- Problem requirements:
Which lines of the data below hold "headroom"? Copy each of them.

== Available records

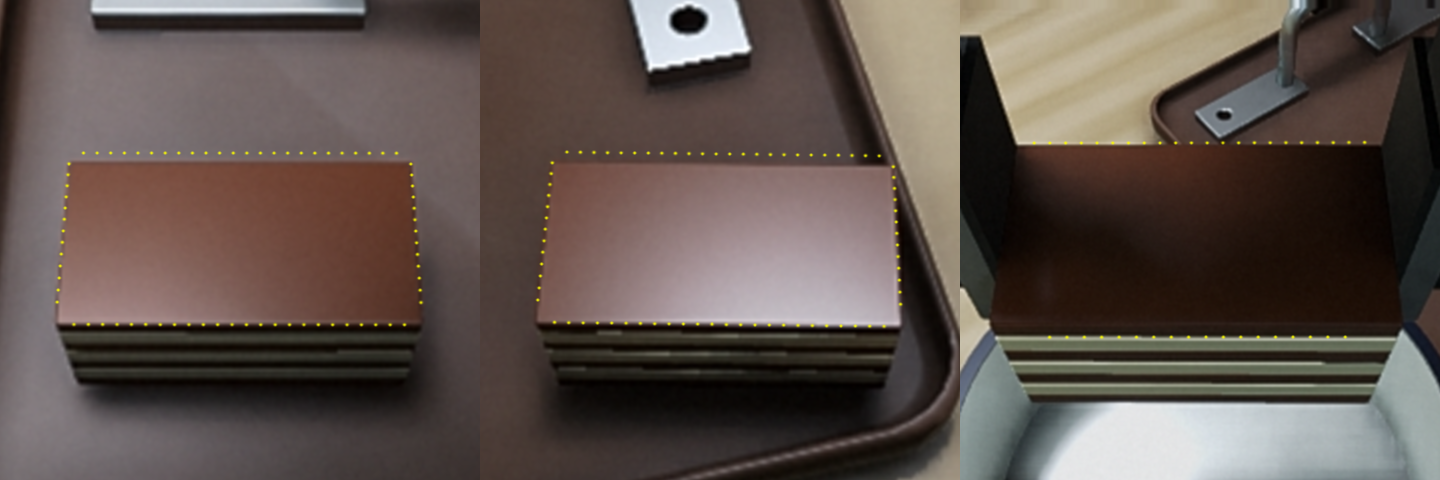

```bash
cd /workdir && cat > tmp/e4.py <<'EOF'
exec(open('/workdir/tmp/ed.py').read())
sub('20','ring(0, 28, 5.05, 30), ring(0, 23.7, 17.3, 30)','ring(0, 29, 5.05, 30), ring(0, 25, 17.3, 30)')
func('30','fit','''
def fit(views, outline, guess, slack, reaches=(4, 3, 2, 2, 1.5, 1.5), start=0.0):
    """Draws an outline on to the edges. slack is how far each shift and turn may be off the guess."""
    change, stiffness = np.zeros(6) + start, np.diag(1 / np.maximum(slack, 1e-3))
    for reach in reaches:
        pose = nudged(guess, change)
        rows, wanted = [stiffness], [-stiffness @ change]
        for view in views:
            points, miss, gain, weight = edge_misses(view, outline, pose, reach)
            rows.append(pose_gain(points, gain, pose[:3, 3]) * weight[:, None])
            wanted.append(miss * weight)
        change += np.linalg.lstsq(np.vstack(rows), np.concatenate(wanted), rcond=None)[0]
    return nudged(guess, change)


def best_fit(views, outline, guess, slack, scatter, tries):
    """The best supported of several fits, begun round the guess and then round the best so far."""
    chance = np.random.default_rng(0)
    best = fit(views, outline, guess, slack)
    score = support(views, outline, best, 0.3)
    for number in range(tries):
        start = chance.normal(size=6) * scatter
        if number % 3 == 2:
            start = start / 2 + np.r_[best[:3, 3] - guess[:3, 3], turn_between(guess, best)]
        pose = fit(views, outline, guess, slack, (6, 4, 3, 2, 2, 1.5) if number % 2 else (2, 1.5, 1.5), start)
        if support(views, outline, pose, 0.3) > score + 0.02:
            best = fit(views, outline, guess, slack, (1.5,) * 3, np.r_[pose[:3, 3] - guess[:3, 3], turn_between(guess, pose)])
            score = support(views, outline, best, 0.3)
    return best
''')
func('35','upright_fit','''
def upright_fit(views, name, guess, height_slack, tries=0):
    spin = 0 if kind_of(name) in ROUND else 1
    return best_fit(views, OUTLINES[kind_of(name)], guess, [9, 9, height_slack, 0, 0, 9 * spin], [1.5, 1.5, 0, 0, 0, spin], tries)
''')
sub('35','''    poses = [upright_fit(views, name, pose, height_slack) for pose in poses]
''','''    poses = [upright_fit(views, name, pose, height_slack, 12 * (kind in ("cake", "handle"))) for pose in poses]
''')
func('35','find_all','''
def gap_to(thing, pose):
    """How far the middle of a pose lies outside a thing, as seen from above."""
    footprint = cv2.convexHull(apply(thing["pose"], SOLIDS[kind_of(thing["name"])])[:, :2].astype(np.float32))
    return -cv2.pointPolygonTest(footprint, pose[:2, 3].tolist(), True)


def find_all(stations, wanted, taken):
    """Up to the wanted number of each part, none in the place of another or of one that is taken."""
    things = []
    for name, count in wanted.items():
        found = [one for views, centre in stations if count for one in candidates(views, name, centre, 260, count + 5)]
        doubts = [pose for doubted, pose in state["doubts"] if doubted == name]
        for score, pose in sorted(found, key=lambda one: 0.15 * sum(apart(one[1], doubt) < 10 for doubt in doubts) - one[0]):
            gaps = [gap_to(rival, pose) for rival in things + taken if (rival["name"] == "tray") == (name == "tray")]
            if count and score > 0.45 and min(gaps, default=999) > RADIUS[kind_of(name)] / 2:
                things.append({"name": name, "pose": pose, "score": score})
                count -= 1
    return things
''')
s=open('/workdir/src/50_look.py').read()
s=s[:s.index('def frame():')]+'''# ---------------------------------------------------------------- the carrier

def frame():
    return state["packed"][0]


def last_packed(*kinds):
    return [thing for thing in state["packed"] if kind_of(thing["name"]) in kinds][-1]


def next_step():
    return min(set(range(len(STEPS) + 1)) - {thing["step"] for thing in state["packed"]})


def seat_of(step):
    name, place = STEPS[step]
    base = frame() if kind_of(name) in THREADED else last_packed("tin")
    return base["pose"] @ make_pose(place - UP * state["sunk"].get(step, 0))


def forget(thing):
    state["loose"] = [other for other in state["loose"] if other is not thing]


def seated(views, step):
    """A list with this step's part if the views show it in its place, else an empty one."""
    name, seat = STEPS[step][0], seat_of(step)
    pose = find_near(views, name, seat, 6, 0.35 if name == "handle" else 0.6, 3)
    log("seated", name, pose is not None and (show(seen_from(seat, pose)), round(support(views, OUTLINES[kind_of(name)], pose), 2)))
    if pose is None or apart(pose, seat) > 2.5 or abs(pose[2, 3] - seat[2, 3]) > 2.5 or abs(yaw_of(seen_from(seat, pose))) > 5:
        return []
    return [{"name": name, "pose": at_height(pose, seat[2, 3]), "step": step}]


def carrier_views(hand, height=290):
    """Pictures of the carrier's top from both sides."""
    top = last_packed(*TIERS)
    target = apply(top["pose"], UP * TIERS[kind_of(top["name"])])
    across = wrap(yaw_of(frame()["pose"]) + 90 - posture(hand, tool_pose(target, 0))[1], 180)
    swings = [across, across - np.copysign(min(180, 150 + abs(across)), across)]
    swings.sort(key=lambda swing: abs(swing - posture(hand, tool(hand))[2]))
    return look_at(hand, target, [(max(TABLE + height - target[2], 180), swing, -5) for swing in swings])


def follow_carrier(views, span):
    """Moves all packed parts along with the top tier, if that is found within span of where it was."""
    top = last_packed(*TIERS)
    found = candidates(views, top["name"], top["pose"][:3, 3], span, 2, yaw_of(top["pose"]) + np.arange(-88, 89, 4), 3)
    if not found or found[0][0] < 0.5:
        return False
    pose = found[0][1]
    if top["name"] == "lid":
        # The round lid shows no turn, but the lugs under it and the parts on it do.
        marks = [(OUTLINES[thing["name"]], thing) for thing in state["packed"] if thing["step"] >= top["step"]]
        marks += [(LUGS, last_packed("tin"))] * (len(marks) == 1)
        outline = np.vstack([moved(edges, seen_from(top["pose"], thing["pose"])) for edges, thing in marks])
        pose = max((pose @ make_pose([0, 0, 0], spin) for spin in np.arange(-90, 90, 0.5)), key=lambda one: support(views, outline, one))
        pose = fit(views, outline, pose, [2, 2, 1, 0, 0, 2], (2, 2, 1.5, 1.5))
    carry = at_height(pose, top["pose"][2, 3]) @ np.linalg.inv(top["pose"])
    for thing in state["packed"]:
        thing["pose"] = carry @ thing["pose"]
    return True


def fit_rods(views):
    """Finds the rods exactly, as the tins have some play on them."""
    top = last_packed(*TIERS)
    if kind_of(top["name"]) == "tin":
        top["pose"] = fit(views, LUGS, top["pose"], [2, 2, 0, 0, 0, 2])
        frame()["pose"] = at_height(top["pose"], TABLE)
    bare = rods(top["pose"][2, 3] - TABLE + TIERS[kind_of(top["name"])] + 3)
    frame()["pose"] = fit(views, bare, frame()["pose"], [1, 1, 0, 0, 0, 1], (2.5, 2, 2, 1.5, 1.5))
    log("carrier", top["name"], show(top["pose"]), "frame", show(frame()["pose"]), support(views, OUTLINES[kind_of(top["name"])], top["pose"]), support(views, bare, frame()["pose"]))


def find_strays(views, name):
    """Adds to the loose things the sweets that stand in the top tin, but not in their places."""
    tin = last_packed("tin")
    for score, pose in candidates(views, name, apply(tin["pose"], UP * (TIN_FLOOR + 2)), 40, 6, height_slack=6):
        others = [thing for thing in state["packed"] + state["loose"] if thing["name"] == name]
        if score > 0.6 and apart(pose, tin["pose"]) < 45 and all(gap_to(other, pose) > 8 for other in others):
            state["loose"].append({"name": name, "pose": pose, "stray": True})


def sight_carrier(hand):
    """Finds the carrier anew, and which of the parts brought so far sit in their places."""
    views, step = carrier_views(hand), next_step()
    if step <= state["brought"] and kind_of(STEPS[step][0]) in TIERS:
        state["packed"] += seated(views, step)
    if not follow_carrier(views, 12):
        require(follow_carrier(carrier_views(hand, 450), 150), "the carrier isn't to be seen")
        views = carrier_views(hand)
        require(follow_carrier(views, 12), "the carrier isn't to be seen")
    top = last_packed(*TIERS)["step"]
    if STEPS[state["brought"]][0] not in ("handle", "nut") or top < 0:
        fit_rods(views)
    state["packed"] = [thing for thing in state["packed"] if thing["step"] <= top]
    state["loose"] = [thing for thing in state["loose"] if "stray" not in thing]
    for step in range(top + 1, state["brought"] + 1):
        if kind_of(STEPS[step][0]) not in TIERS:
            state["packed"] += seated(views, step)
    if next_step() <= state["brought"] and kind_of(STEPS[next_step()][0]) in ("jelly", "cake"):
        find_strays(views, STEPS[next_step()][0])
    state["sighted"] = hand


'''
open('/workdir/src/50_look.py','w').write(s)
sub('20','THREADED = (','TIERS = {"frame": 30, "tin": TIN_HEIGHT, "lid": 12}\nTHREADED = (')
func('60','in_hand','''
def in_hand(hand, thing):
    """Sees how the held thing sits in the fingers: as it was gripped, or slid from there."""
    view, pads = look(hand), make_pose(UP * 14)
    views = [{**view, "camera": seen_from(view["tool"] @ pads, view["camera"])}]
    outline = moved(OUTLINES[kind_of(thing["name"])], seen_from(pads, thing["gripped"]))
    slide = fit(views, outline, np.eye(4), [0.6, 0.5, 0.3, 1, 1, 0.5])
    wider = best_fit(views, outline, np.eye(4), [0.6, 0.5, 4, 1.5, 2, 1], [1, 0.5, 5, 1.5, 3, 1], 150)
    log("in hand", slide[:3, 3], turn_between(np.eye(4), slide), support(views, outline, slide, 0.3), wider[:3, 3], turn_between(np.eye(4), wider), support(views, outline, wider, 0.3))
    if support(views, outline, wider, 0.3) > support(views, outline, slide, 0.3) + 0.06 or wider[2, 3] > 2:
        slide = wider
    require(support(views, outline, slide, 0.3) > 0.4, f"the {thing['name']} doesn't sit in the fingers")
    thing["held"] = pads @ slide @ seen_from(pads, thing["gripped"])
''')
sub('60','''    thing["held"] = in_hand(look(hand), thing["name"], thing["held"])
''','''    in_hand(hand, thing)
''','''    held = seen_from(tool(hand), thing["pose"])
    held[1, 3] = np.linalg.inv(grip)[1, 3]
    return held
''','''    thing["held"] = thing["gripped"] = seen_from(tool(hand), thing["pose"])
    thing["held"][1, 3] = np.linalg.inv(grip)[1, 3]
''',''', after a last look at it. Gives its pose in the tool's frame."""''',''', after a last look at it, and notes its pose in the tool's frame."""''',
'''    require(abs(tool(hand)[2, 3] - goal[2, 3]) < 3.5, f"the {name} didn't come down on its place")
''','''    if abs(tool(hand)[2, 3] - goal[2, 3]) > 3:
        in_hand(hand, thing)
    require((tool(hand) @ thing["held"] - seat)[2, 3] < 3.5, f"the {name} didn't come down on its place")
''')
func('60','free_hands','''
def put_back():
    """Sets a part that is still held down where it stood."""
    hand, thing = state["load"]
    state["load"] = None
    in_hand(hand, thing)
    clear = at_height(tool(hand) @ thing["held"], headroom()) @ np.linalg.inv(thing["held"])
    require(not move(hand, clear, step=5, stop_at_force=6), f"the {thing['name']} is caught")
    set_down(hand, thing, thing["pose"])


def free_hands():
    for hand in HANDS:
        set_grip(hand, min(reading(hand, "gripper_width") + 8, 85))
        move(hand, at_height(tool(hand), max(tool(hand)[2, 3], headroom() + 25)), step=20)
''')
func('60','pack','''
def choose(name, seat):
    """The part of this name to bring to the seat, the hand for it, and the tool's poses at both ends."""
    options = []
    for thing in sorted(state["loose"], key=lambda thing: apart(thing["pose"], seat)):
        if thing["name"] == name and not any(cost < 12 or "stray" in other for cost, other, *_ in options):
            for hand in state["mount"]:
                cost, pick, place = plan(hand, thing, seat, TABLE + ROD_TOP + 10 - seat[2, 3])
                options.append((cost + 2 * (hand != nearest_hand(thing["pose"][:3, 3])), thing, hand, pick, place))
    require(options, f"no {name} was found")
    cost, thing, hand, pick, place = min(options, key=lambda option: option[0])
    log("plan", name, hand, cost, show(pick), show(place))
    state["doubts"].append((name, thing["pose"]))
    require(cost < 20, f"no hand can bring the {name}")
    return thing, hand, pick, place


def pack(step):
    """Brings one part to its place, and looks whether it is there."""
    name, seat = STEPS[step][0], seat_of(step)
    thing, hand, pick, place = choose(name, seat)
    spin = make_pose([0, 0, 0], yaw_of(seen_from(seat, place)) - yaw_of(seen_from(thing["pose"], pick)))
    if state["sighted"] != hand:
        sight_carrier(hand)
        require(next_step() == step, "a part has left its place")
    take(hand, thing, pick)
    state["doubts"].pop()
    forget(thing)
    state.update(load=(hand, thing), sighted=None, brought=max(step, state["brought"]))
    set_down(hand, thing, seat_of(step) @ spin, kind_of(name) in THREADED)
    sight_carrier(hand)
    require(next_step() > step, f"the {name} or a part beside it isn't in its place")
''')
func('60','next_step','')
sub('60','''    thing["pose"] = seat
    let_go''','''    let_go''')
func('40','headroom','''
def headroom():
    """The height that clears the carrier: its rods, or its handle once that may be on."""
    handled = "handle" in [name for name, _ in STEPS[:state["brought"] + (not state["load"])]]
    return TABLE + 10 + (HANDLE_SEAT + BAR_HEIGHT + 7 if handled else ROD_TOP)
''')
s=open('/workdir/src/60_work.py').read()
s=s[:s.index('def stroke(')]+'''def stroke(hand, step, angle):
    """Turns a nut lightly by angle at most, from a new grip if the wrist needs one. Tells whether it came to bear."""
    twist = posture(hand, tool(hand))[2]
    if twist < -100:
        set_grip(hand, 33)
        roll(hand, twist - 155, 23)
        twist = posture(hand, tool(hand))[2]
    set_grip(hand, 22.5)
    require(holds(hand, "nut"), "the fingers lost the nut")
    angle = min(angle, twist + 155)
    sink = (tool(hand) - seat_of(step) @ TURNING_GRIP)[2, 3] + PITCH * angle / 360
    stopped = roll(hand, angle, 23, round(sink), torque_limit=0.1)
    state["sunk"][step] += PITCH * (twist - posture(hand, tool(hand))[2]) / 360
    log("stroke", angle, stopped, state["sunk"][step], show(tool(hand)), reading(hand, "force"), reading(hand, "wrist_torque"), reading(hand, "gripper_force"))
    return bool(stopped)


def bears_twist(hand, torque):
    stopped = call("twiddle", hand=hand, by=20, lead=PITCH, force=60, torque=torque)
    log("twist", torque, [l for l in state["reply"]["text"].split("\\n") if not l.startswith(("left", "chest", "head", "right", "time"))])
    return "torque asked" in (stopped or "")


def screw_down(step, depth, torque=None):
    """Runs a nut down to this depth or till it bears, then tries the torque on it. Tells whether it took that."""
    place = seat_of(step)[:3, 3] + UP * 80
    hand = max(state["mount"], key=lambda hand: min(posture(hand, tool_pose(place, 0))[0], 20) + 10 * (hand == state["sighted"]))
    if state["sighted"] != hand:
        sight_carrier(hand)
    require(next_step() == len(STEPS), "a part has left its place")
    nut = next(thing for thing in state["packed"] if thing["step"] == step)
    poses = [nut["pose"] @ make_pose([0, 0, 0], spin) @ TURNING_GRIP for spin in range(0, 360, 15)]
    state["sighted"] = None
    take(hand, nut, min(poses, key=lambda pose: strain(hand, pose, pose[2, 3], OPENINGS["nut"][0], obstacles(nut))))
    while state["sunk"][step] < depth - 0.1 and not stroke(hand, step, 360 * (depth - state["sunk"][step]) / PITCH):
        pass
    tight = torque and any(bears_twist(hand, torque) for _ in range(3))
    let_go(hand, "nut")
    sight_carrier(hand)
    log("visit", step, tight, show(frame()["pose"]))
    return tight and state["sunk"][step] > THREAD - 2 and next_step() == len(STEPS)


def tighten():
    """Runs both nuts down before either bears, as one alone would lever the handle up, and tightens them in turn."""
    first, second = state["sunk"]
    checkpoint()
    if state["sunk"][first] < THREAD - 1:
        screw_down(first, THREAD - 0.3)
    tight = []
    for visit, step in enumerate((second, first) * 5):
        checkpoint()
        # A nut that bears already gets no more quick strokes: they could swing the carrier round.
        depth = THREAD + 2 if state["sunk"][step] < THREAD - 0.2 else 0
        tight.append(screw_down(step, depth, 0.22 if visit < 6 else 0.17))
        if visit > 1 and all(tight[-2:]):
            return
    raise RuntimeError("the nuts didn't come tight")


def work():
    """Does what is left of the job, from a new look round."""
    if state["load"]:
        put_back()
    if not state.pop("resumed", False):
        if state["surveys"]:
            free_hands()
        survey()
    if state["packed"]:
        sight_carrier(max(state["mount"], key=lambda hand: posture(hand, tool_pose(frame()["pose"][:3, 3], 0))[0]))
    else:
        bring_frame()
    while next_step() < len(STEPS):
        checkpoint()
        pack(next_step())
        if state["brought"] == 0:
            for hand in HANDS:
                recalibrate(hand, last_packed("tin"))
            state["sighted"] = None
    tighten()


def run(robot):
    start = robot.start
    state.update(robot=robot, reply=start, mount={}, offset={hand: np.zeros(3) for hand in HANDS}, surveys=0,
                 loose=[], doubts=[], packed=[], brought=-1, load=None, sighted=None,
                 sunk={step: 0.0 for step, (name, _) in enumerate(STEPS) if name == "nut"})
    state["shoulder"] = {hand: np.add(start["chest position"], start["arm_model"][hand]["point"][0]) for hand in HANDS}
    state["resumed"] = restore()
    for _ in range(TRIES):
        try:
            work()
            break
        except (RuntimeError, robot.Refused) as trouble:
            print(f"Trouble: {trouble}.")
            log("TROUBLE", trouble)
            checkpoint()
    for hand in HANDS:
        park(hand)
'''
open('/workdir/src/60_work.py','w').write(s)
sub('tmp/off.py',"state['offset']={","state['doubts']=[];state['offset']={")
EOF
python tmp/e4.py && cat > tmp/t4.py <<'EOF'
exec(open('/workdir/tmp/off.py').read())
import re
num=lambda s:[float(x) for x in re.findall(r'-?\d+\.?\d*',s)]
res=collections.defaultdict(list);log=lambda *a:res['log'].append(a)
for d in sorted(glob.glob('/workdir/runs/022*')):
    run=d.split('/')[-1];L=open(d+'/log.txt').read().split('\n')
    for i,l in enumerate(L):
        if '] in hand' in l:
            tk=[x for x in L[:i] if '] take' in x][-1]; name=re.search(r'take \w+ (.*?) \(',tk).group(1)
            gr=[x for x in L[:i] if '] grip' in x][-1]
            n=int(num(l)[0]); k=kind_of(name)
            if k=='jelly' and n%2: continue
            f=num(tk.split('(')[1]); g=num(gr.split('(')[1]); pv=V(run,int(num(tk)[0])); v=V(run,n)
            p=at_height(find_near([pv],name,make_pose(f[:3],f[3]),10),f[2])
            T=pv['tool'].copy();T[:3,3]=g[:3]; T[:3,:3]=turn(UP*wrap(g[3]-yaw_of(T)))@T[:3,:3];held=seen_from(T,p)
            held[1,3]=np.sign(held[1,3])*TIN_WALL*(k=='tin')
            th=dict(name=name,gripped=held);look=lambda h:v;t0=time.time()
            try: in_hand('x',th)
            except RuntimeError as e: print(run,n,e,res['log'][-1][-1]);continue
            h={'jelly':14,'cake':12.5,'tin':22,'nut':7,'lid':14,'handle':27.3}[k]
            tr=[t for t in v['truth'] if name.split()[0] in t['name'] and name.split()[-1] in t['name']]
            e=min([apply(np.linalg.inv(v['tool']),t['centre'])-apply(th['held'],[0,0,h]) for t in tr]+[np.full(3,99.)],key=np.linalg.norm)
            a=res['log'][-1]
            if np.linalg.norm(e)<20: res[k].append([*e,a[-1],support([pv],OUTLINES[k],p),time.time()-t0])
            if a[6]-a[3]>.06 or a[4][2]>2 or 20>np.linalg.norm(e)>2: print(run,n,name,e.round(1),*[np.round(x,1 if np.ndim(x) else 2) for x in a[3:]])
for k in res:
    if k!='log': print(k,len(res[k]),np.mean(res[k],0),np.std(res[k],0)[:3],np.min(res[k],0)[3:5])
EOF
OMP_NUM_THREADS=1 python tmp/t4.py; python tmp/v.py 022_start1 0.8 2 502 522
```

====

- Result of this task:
    clear = at_height(tool(hand) @ thing["held"], headroom()) @ np.linalg.inv(thing["held"])
        move(hand, at_height(tool(hand), max(tool(hand)[2, 3], headroom() + 25)), step=20)
func('40','headroom','''
def headroom():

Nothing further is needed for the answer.